Entonces el agua insípida de nuestra vida se transforma en un vino que “contiene todos los sabores y todas las suavidades”, como el maná que Dios hizo llover sobre su pueblo. Se transforma en el “vino que alegra el corazón del hombre”, porque el ser humano sólo alcanza la plenitud de su felicidad cuando se encuentra en armonía consigo mismo y con Dios. Esta simetría, o esta concordia, con la voluntad de Dios, es la fuente primaria de la fecundidad y de la gloria del hombre.

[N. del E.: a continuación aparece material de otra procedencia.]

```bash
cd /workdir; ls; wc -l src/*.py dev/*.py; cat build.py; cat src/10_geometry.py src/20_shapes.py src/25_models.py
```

Cuando Dios rebosa en nuestro corazón brota incontenible la exclamación que hoy hemos vuelto a escuchar en labios de María: “Proclama mi alma la grandeza del Señor” (Lc…) Quien más intensamente ha entrado en la esfera de Dios y por consiguiente conoce más plenamente sus profundidades, dedica las primeras palabras de su cántico a ensalzar la majestad divina. Debieran ser también las primeras y las más permanentes para quienes, como nosotros, todo lo que somos y poseemos constituye un don de Dios.
La finalidad y la tarea por excelencia del hombre es celebrar, testimoniar y cantar la gloria de Dios, en lugar de entregarnos al culto de nosotros mismos y de exaltar nuestro propio nombre, o de glorificar las obras de nuestra manos, se llamen la ciencia, el progreso, el poder, el dinero, o los infinitos ídolos con que sustituimos al Dios único.
Nosotros somos un reflejo de la gloria creadora de Dios y nuestra propia gloria consiste en proyectarla en torno a nosotros, de manera que seamos un “himno a la gloria de su gracia” (…), de igual modo que por Cristo, en el Espíritu Santo, sube hasta el Padre todo honor y toda gloria, como proclamamos cada día en el canon de la Misa.
La criatura más grande, María, es la que más se ha humillado y la que más ha enaltecido a Dios. A ella la felicitamos hoy, con todas las generaciones, porque el Poderoso ha hecho obras grandes en Ella y la ha hecho ascender hasta lo más alto de los cielos. Con toda la Iglesia y todo la humanidad le decimos: Dios te salve, María; llena eres de gracia; el Señor está contigo.